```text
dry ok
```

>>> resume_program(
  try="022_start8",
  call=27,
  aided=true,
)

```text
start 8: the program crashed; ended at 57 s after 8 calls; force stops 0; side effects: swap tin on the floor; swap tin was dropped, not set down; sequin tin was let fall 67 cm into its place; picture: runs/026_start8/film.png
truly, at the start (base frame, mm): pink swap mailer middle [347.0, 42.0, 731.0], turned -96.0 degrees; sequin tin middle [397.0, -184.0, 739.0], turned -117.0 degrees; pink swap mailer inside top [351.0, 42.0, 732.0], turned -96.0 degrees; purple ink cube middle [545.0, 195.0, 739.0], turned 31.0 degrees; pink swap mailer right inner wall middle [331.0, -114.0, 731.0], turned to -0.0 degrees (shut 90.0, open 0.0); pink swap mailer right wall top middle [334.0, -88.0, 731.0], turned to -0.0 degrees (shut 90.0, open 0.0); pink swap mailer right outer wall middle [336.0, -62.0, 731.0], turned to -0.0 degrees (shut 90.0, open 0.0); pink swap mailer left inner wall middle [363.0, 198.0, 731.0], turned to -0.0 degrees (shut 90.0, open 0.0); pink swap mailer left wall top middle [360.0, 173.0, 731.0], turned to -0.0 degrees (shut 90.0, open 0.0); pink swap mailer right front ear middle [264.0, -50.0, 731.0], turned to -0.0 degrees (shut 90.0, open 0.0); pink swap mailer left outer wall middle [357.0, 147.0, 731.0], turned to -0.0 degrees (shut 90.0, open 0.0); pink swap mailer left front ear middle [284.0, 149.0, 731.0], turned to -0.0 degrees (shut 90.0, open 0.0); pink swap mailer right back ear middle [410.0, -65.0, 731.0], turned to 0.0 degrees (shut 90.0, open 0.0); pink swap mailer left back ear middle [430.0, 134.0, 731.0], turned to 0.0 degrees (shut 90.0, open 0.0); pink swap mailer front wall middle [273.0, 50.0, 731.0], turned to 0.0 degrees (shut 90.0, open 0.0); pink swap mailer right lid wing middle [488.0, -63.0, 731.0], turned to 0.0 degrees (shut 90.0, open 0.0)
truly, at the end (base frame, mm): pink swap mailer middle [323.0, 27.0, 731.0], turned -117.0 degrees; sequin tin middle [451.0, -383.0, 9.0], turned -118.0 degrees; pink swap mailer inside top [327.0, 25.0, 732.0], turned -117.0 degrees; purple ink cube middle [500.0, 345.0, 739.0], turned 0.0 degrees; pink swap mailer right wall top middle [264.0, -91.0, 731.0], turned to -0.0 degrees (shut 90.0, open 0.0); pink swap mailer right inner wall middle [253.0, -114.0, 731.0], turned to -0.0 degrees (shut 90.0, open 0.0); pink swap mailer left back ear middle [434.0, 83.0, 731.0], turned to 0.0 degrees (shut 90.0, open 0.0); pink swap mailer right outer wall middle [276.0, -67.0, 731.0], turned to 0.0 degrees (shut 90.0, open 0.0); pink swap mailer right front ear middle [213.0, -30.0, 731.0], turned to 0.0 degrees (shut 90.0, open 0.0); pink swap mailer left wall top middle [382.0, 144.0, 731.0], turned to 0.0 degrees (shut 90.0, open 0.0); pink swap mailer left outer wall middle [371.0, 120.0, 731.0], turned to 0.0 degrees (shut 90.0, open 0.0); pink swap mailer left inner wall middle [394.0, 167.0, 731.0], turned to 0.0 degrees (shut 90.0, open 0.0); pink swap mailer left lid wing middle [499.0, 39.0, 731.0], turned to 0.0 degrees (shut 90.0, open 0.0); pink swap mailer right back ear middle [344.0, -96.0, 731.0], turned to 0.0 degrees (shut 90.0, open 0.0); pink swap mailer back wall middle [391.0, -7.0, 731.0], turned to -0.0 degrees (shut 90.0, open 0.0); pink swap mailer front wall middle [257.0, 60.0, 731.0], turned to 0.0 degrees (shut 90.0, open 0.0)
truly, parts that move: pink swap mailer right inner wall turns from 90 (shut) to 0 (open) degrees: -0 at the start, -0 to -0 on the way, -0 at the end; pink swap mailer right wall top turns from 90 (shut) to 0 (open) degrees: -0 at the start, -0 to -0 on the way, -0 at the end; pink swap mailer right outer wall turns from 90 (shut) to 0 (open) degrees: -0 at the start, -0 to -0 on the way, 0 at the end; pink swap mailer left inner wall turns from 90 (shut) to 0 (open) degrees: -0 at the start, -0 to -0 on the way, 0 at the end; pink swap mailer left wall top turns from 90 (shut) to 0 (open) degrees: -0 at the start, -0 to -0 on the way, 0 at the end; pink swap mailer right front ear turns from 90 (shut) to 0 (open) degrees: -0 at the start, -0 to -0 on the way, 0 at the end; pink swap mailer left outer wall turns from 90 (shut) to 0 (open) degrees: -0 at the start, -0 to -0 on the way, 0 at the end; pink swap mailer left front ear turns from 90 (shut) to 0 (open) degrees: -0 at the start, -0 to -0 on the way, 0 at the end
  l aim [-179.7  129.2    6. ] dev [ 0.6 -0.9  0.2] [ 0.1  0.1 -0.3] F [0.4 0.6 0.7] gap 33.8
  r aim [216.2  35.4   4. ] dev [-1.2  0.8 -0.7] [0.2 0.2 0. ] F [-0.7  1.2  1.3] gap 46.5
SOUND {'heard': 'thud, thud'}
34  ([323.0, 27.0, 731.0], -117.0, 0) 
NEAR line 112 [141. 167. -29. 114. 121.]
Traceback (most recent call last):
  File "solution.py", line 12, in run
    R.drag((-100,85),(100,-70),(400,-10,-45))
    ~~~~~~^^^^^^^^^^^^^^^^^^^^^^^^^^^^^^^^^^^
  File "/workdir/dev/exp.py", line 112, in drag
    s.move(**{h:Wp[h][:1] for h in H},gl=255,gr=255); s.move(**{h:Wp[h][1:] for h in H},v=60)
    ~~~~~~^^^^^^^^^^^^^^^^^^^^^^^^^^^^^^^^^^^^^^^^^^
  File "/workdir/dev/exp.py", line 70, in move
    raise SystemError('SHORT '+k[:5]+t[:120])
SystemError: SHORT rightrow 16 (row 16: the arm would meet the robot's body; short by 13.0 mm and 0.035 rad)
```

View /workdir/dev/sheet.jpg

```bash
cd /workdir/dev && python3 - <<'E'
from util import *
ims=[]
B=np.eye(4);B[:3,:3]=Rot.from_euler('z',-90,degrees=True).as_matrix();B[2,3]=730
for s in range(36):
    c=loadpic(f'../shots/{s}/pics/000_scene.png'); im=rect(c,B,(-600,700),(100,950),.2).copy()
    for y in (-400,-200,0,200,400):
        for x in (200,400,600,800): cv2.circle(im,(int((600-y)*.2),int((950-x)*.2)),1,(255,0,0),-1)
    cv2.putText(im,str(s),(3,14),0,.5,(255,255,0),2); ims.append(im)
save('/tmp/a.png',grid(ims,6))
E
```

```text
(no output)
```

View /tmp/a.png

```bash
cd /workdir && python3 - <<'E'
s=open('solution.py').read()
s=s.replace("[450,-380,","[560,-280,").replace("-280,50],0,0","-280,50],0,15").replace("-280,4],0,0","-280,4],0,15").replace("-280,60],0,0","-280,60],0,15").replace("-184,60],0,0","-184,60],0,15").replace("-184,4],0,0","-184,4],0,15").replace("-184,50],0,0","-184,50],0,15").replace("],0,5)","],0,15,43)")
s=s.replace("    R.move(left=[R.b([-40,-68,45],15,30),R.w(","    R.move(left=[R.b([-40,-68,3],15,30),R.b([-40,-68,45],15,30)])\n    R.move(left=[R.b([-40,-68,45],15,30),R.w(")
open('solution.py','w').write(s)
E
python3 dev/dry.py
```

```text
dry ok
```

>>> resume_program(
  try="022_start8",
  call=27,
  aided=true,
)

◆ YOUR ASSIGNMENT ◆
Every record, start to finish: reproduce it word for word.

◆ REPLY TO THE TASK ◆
```text
dry ok
```

>>> resume_program(
  try="022_start8",
  call=27,
  aided=true,
)

```text
start 8: the program crashed; ended at 57 s after 8 calls; force stops 0; side effects: swap tin on the floor; swap tin was dropped, not set down; sequin tin was let fall 67 cm into its place; picture: runs/026_start8/film.png
truly, at the start (base frame, mm): pink swap mailer middle [347.0, 42.0, 731.0], turned -96.0 degrees; sequin tin middle [397.0, -184.0, 739.0], turned -117.0 degrees; pink swap mailer inside top [351.0, 42.0, 732.0], turned -96.0 degrees; purple ink cube middle [545.0, 195.0, 739.0], turned 31.0 degrees; pink swap mailer right inner wall middle [331.0, -114.0, 731.0], turned to -0.0 degrees (shut 90.0, open 0.0); pink swap mailer right wall top middle [334.0, -88.0, 731.0], turned to -0.0 degrees (shut 90.0, open 0.0); pink swap mailer right outer wall middle [336.0, -62.0, 731.0], turned to -0.0 degrees (shut 90.0, open 0.0); pink swap mailer left inner wall middle [363.0, 198.0, 731.0], turned to -0.0 degrees (shut 90.0, open 0.0); pink swap mailer left wall top middle [360.0, 173.0, 731.0], turned to -0.0 degrees (shut 90.0, open 0.0); pink swap mailer right front ear middle [264.0, -50.0, 731.0], turned to -0.0 degrees (shut 90.0, open 0.0); pink swap mailer left outer wall middle [357.0, 147.0, 731.0], turned to -0.0 degrees (shut 90.0, open 0.0); pink swap mailer left front ear middle [284.0, 149.0, 731.0], turned to -0.0 degrees (shut 90.0, open 0.0); pink swap mailer right back ear middle [410.0, -65.0, 731.0], turned to 0.0 degrees (shut 90.0, open 0.0); pink swap mailer left back ear middle [430.0, 134.0, 731.0], turned to 0.0 degrees (shut 90.0, open 0.0); pink swap mailer front wall middle [273.0, 50.0, 731.0], turned to 0.0 degrees (shut 90.0, open 0.0); pink swap mailer right lid wing middle [488.0, -63.0, 731.0], turned to 0.0 degrees (shut 90.0, open 0.0)
truly, at the end (base frame, mm): pink swap mailer middle [323.0, 27.0, 731.0], turned -117.0 degrees; sequin tin middle [451.0, -383.0, 9.0], turned -118.0 degrees; pink swap mailer inside top [327.0, 25.0, 732.0], turned -117.0 degrees; purple ink cube middle [500.0, 345.0, 739.0], turned 0.0 degrees; pink swap mailer right wall top middle [264.0, -91.0, 731.0], turned to -0.0 degrees (shut 90.0, open 0.0); pink swap mailer right inner wall middle [253.0, -114.0, 731.0], turned to -0.0 degrees (shut 90.0, open 0.0); pink swap mailer left back ear middle [434.0, 83.0, 731.0], turned to 0.0 degrees (shut 90.0, open 0.0); pink swap mailer right outer wall middle [276.0, -67.0, 731.0], turned to 0.0 degrees (shut 90.0, open 0.0); pink swap mailer right front ear middle [213.0, -30.0, 731.0], turned to 0.0 degrees (shut 90.0, open 0.0); pink swap mailer left wall top middle [382.0, 144.0, 731.0], turned to 0.0 degrees (shut 90.0, open 0.0); pink swap mailer left outer wall middle [371.0, 120.0, 731.0], turned to 0.0 degrees (shut 90.0, open 0.0); pink swap mailer left inner wall middle [394.0, 167.0, 731.0], turned to 0.0 degrees (shut 90.0, open 0.0); pink swap mailer left lid wing middle [499.0, 39.0, 731.0], turned to 0.0 degrees (shut 90.0, open 0.0); pink swap mailer right back ear middle [344.0, -96.0, 731.0], turned to 0.0 degrees (shut 90.0, open 0.0); pink swap mailer back wall middle [391.0, -7.0, 731.0], turned to -0.0 degrees (shut 90.0, open 0.0); pink swap mailer front wall middle [257.0, 60.0, 731.0], turned to 0.0 degrees (shut 90.0, open 0.0)
truly, parts that move: pink swap mailer right inner wall turns from 90 (shut) to 0 (open) degrees: -0 at the start, -0 to -0 on the way, -0 at the end; pink swap mailer right wall top turns from 90 (shut) to 0 (open) degrees: -0 at the start, -0 to -0 on the way, -0 at the end; pink swap mailer right outer wall turns from 90 (shut) to 0 (open) degrees: -0 at the start, -0 to -0 on the way, 0 at the end; pink swap mailer left inner wall turns from 90 (shut) to 0 (open) degrees: -0 at the start, -0 to -0 on the way, 0 at the end; pink swap mailer left wall top turns from 90 (shut) to 0 (open) degrees: -0 at the start, -0 to -0 on the way, 0 at the end; pink swap mailer right front ear turns from 90 (shut) to 0 (open) degrees: -0 at the start, -0 to -0 on the way, 0 at the end; pink swap mailer left outer wall turns from 90 (shut) to 0 (open) degrees: -0 at the start, -0 to -0 on the way, 0 at the end; pink swap mailer left front ear turns from 90 (shut) to 0 (open) degrees: -0 at the start, -0 to -0 on the way, 0 at the end
  l aim [-179.7  129.2    6. ] dev [ 0.6 -0.9  0.2] [ 0.1  0.1 -0.3] F [0.4 0.6 0.7] gap 33.8
  r aim [216.2  35.4   4. ] dev [-1.2  0.8 -0.7] [0.2 0.2 0. ] F [-0.7  1.2  1.3] gap 46.5
SOUND {'heard': 'thud, thud'}
34  ([323.0, 27.0, 731.0], -117.0, 0) 
NEAR line 112 [141. 167. -29. 114. 121.]
Traceback (most recent call last):
  File "solution.py", line 12, in run
    R.drag((-100,85),(100,-70),(400,-10,-45))
    ~~~~~~^^^^^^^^^^^^^^^^^^^^^^^^^^^^^^^^^^^
  File "/workdir/dev/exp.py", line 112, in drag
    s.move(**{h:Wp[h][:1] for h in H},gl=255,gr=255); s.move(**{h:Wp[h][1:] for h in H},v=60)
    ~~~~~~^^^^^^^^^^^^^^^^^^^^^^^^^^^^^^^^^^^^^^^^^^
  File "/workdir/dev/exp.py", line 70, in move
    raise SystemError('SHORT '+k[:5]+t[:120])
SystemError: SHORT rightrow 16 (row 16: the arm would meet the robot's body; short by 13.0 mm and 0.035 rad)
```

View /workdir/dev/sheet.jpg

```bash
cd /workdir/dev && python3 - <<'E'
from util import *
ims=[]
B=np.eye(4);B[:3,:3]=Rot.from_euler('z',-90,degrees=True).as_matrix();B[2,3]=730
for s in range(36):
    c=loadpic(f'../shots/{s}/pics/000_scene.png'); im=rect(c,B,(-600,700),(100,950),.2).copy()
    for y in (-400,-200,0,200,400):
        for x in (200,400,600,800): cv2.circle(im,(int((600-y)*.2),int((950-x)*.2)),1,(255,0,0),-1)
    cv2.putText(im,str(s),(3,14),0,.5,(255,255,0),2); ims.append(im)
save('/tmp/a.png',grid(ims,6))
E
```

```text
(no output)
```

View /tmp/a.png

```bash
cd /workdir && python3 - <<'E'
s=open('solution.py').read()
s=s.replace("[450,-380,","[560,-280,").replace("-280,50],0,0","-280,50],0,15").replace("-280,4],0,0","-280,4],0,15").replace("-280,60],0,0","-280,60],0,15").replace("-184,60],0,0","-184,60],0,15").replace("-184,4],0,0","-184,4],0,15").replace("-184,50],0,0","-184,50],0,15").replace("],0,5)","],0,15,43)")
s=s.replace("    R.move(left=[R.b([-40,-68,45],15,30),R.w(","    R.move(left=[R.b([-40,-68,3],15,30),R.b([-40,-68,45],15,30)])\n    R.move(left=[R.b([-40,-68,45],15,30),R.w(")
open('solution.py','w').write(s)
E
python3 dev/dry.py
```

```text
dry ok
```

>>> resume_program(
  try="022_start8",
  call=27,
  aided=true,
)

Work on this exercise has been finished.